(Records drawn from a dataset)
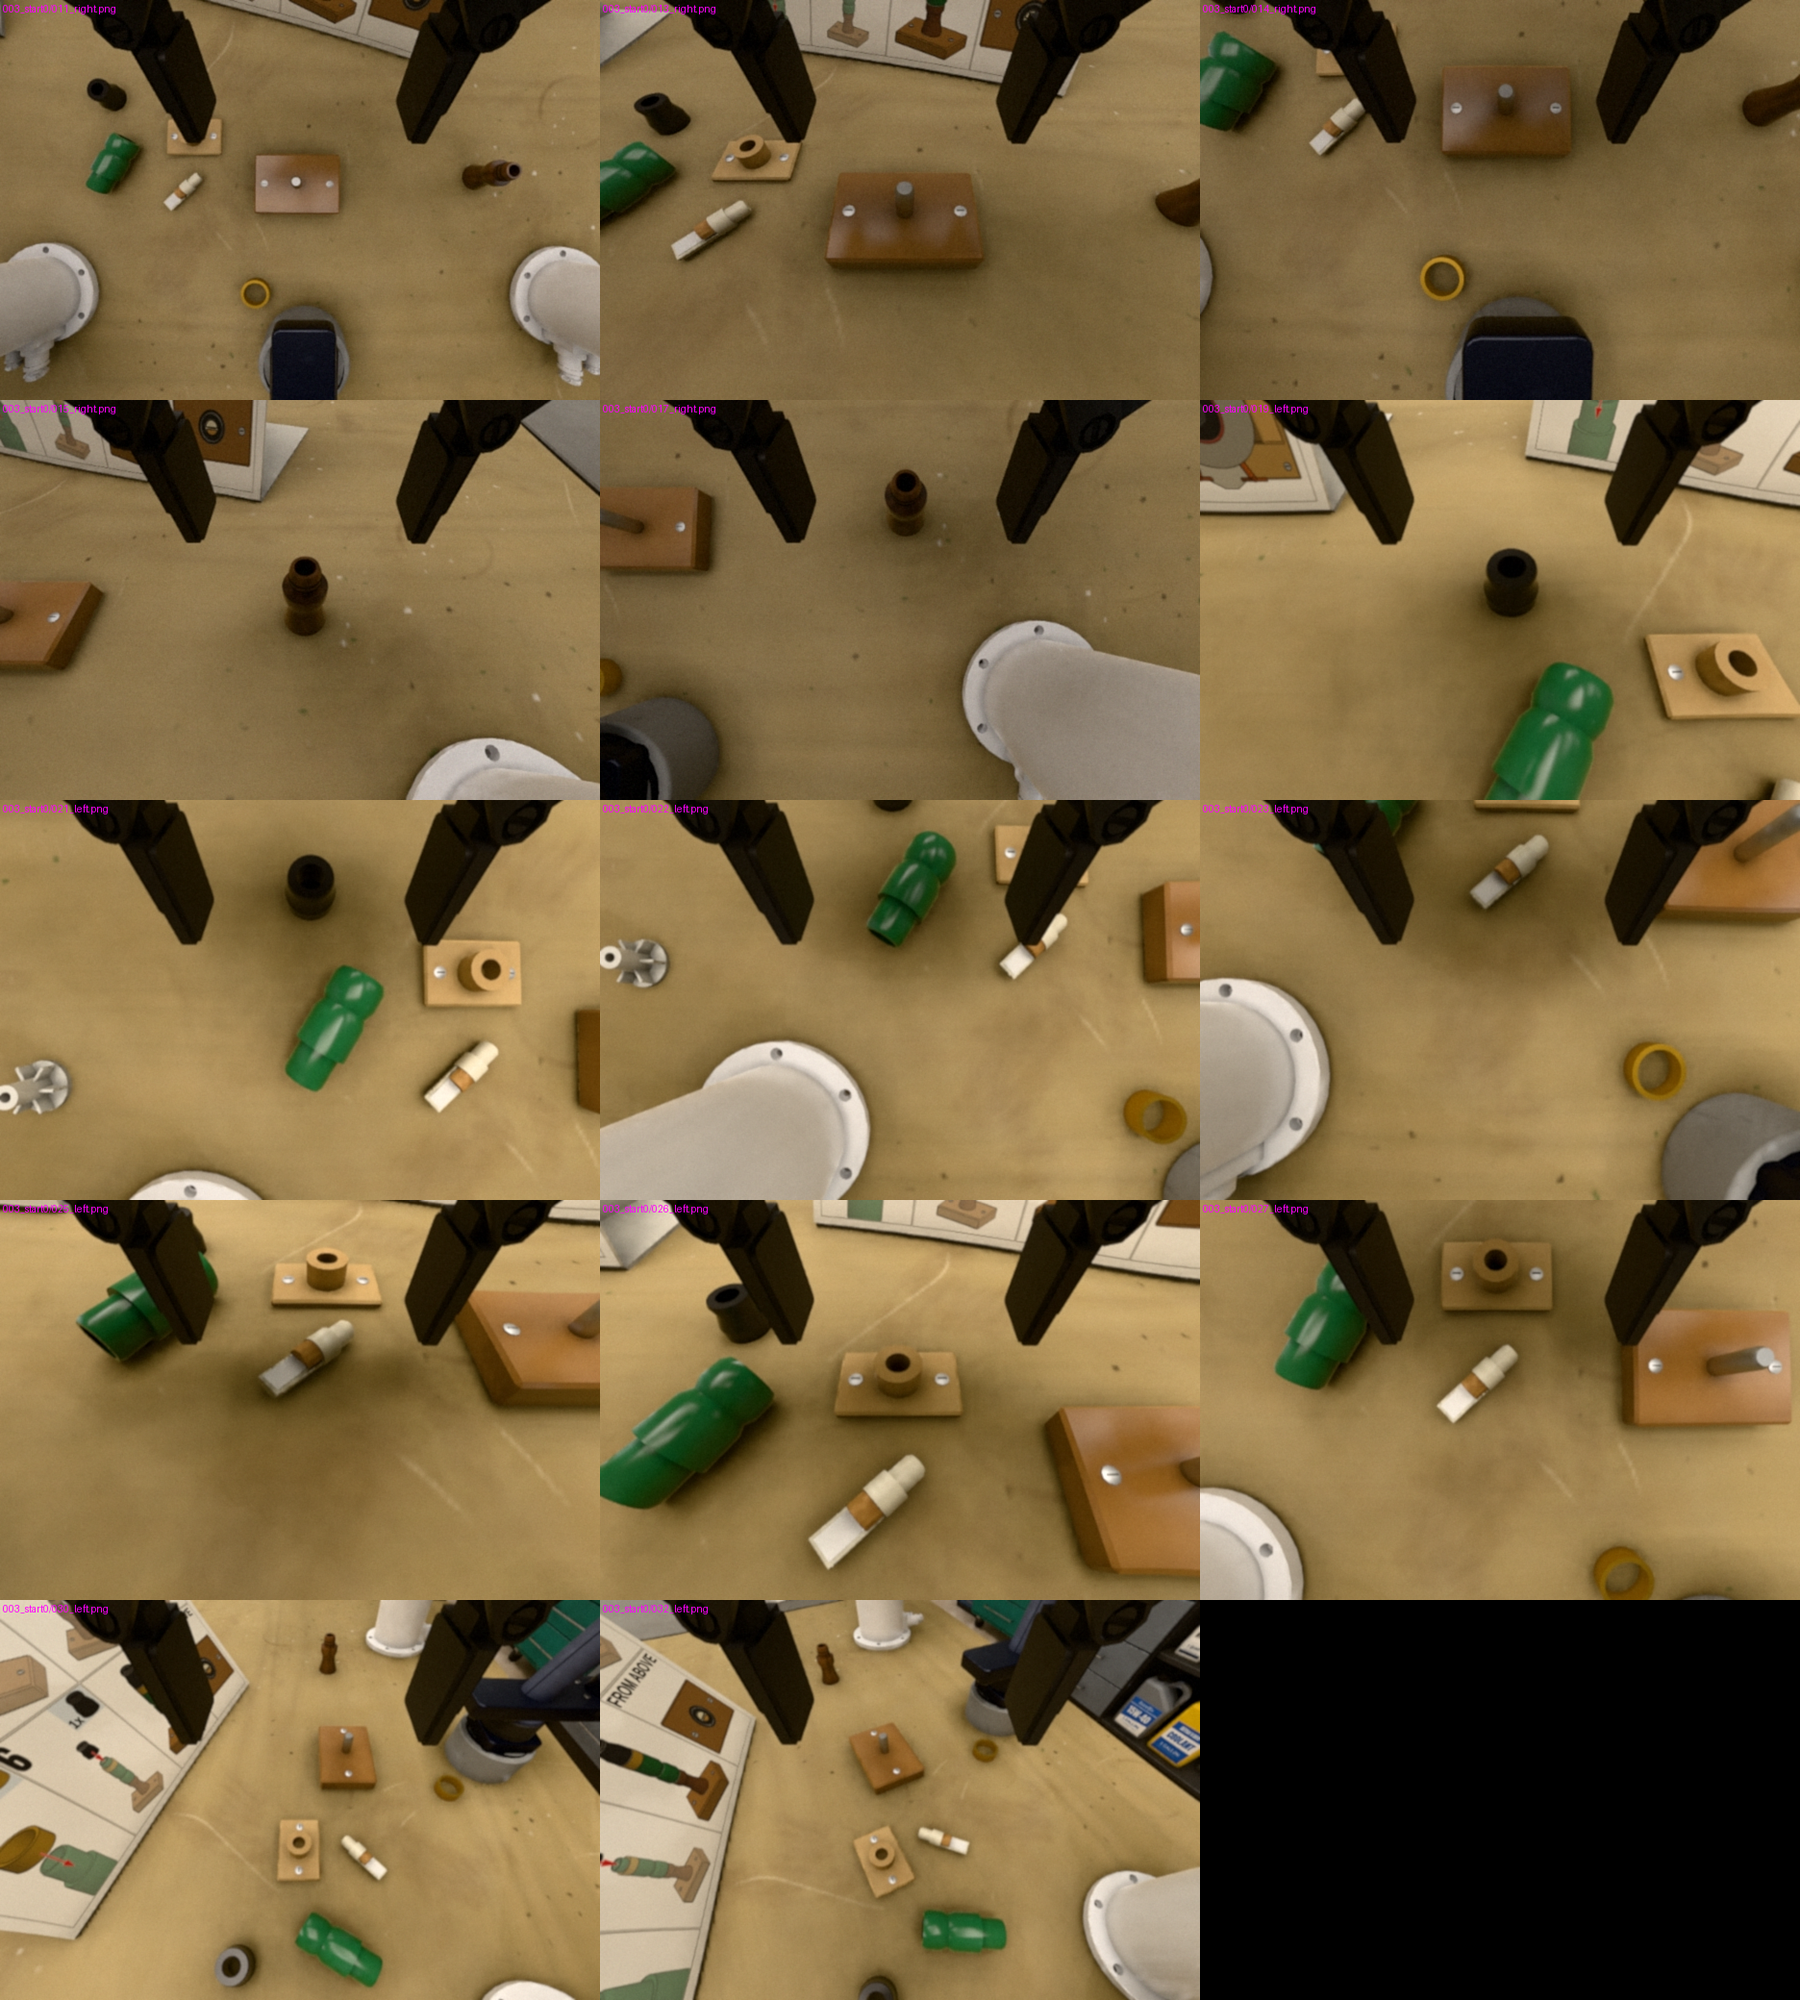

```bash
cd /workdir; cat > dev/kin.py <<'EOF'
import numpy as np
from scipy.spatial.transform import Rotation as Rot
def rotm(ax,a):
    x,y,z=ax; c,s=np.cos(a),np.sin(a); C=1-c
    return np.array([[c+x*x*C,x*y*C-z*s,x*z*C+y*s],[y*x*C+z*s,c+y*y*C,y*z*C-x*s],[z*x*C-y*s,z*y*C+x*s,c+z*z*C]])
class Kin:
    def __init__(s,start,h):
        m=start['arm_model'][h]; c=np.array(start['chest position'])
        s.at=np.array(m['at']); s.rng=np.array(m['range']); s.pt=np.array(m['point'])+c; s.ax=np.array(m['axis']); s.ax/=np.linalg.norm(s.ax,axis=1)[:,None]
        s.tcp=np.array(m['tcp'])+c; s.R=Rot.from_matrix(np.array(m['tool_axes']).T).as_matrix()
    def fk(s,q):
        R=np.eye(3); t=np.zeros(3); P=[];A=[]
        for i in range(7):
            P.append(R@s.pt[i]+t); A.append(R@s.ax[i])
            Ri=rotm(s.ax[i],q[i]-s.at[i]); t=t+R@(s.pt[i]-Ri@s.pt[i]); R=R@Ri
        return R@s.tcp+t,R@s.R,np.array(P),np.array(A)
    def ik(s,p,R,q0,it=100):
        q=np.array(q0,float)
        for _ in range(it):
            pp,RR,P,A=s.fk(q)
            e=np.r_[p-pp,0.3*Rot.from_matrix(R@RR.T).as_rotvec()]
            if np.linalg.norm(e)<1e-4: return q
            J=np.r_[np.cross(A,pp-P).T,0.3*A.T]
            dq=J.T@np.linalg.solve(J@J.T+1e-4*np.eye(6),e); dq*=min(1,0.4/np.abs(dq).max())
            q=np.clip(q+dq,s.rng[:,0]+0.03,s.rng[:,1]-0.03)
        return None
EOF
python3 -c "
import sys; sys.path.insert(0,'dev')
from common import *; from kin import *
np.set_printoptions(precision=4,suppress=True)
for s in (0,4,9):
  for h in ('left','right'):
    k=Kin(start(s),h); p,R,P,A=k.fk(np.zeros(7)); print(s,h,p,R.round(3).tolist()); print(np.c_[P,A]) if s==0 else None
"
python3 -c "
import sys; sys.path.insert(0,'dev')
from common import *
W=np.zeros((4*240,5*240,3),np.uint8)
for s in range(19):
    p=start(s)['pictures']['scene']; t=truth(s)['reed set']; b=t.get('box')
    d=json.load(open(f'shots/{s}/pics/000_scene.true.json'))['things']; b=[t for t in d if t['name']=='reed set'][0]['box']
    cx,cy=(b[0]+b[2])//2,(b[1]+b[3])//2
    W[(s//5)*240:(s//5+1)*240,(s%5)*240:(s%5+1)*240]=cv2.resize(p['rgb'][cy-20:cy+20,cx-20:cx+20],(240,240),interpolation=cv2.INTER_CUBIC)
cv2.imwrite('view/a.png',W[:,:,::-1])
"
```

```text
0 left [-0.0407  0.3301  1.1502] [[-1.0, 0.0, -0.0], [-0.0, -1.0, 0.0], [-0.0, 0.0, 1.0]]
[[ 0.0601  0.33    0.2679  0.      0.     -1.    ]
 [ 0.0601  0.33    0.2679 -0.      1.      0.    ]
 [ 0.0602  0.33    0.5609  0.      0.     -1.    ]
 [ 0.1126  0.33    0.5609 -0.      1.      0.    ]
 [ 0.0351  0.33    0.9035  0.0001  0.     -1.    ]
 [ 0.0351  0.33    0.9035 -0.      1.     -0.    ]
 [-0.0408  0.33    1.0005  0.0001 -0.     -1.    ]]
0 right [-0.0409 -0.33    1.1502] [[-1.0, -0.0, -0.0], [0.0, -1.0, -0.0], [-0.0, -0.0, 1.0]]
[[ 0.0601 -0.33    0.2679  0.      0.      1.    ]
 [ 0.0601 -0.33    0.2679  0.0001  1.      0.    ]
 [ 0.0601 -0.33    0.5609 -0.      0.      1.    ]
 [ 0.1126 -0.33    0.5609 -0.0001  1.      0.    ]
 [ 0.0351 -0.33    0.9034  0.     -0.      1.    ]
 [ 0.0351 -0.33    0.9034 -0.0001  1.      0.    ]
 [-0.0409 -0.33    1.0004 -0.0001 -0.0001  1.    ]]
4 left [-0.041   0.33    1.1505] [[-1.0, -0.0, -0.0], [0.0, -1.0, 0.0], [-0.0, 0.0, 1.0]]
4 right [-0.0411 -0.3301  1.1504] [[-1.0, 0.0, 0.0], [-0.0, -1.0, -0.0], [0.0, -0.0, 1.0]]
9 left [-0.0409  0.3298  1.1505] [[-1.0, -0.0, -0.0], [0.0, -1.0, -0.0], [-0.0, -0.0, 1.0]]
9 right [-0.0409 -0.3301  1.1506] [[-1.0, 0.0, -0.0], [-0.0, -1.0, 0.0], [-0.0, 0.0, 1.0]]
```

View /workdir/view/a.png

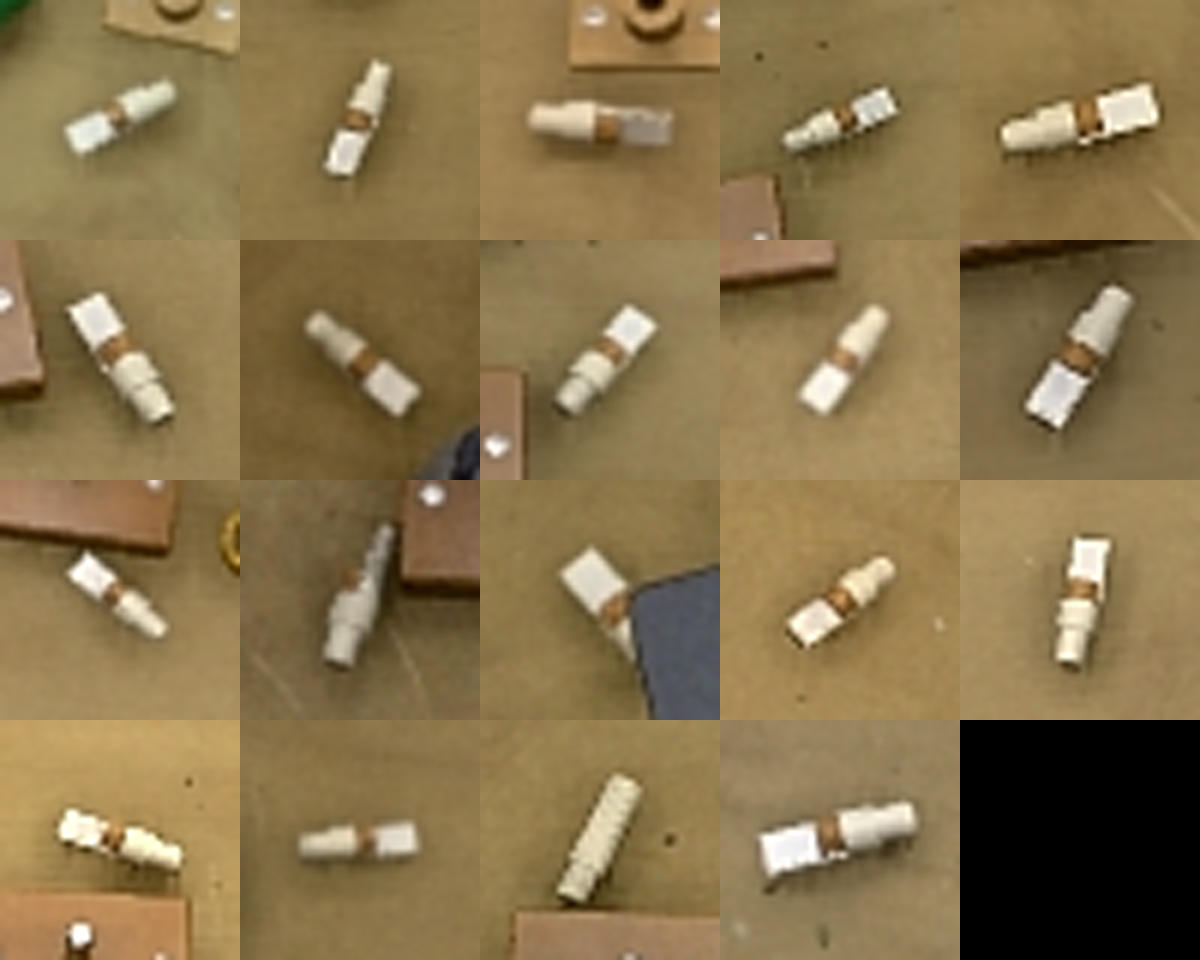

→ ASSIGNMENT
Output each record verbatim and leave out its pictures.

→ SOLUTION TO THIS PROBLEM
```bash
cd /workdir; cat > dev/kin.py <<'EOF'
import numpy as np
from scipy.spatial.transform import Rotation as Rot
def rotm(ax,a):
    x,y,z=ax; c,s=np.cos(a),np.sin(a); C=1-c
    return np.array([[c+x*x*C,x*y*C-z*s,x*z*C+y*s],[y*x*C+z*s,c+y*y*C,y*z*C-x*s],[z*x*C-y*s,z*y*C+x*s,c+z*z*C]])
class Kin:
    def __init__(s,start,h):
        m=start['arm_model'][h]; c=np.array(start['chest position'])
        s.at=np.array(m['at']); s.rng=np.array(m['range']); s.pt=np.array(m['point'])+c; s.ax=np.array(m['axis']); s.ax/=np.linalg.norm(s.ax,axis=1)[:,None]
        s.tcp=np.array(m['tcp'])+c; s.R=Rot.from_matrix(np.array(m['tool_axes']).T).as_matrix()
    def fk(s,q):
        R=np.eye(3); t=np.zeros(3); P=[];A=[]
        for i in range(7):
            P.append(R@s.pt[i]+t); A.append(R@s.ax[i])
            Ri=rotm(s.ax[i],q[i]-s.at[i]); t=t+R@(s.pt[i]-Ri@s.pt[i]); R=R@Ri
        return R@s.tcp+t,R@s.R,np.array(P),np.array(A)
    def ik(s,p,R,q0,it=100):
        q=np.array(q0,float)
        for _ in range(it):
            pp,RR,P,A=s.fk(q)
            e=np.r_[p-pp,0.3*Rot.from_matrix(R@RR.T).as_rotvec()]
            if np.linalg.norm(e)<1e-4: return q
            J=np.r_[np.cross(A,pp-P).T,0.3*A.T]
            dq=J.T@np.linalg.solve(J@J.T+1e-4*np.eye(6),e); dq*=min(1,0.4/np.abs(dq).max())
            q=np.clip(q+dq,s.rng[:,0]+0.03,s.rng[:,1]-0.03)
        return None
EOF
python3 -c "
import sys; sys.path.insert(0,'dev')
from common import *; from kin import *
np.set_printoptions(precision=4,suppress=True)
for s in (0,4,9):
  for h in ('left','right'):
    k=Kin(start(s),h); p,R,P,A=k.fk(np.zeros(7)); print(s,h,p,R.round(3).tolist()); print(np.c_[P,A]) if s==0 else None
"
python3 -c "
import sys; sys.path.insert(0,'dev')
from common import *
W=np.zeros((4*240,5*240,3),np.uint8)
for s in range(19):
    p=start(s)['pictures']['scene']; t=truth(s)['reed set']; b=t.get('box')
    d=json.load(open(f'shots/{s}/pics/000_scene.true.json'))['things']; b=[t for t in d if t['name']=='reed set'][0]['box']
    cx,cy=(b[0]+b[2])//2,(b[1]+b[3])//2
    W[(s//5)*240:(s//5+1)*240,(s%5)*240:(s%5+1)*240]=cv2.resize(p['rgb'][cy-20:cy+20,cx-20:cx+20],(240,240),interpolation=cv2.INTER_CUBIC)
cv2.imwrite('view/a.png',W[:,:,::-1])
"
```

```text
0 left [-0.0407  0.3301  1.1502] [[-1.0, 0.0, -0.0], [-0.0, -1.0, 0.0], [-0.0, 0.0, 1.0]]
[[ 0.0601  0.33    0.2679  0.      0.     -1.    ]
 [ 0.0601  0.33    0.2679 -0.      1.      0.    ]
 [ 0.0602  0.33    0.5609  0.      0.     -1.    ]
 [ 0.1126  0.33    0.5609 -0.      1.      0.    ]
 [ 0.0351  0.33    0.9035  0.0001  0.     -1.    ]
 [ 0.0351  0.33    0.9035 -0.      1.     -0.    ]
 [-0.0408  0.33    1.0005  0.0001 -0.     -1.    ]]
0 right [-0.0409 -0.33    1.1502] [[-1.0, -0.0, -0.0], [0.0, -1.0, -0.0], [-0.0, -0.0, 1.0]]
[[ 0.0601 -0.33    0.2679  0.      0.      1.    ]
 [ 0.0601 -0.33    0.2679  0.0001  1.      0.    ]
 [ 0.0601 -0.33    0.5609 -0.      0.      1.    ]
 [ 0.1126 -0.33    0.5609 -0.0001  1.      0.    ]
 [ 0.0351 -0.33    0.9034  0.     -0.      1.    ]
 [ 0.0351 -0.33    0.9034 -0.0001  1.      0.    ]
 [-0.0409 -0.33    1.0004 -0.0001 -0.0001  1.    ]]
4 left [-0.041   0.33    1.1505] [[-1.0, -0.0, -0.0], [0.0, -1.0, 0.0], [-0.0, 0.0, 1.0]]
4 right [-0.0411 -0.3301  1.1504] [[-1.0, 0.0, 0.0], [-0.0, -1.0, -0.0], [0.0, -0.0, 1.0]]
9 left [-0.0409  0.3298  1.1505] [[-1.0, -0.0, -0.0], [0.0, -1.0, -0.0], [-0.0, -0.0, 1.0]]
9 right [-0.0409 -0.3301  1.1506] [[-1.0, 0.0, -0.0], [-0.0, -1.0, 0.0], [-0.0, 0.0, 1.0]]
```

View /workdir/view/a.png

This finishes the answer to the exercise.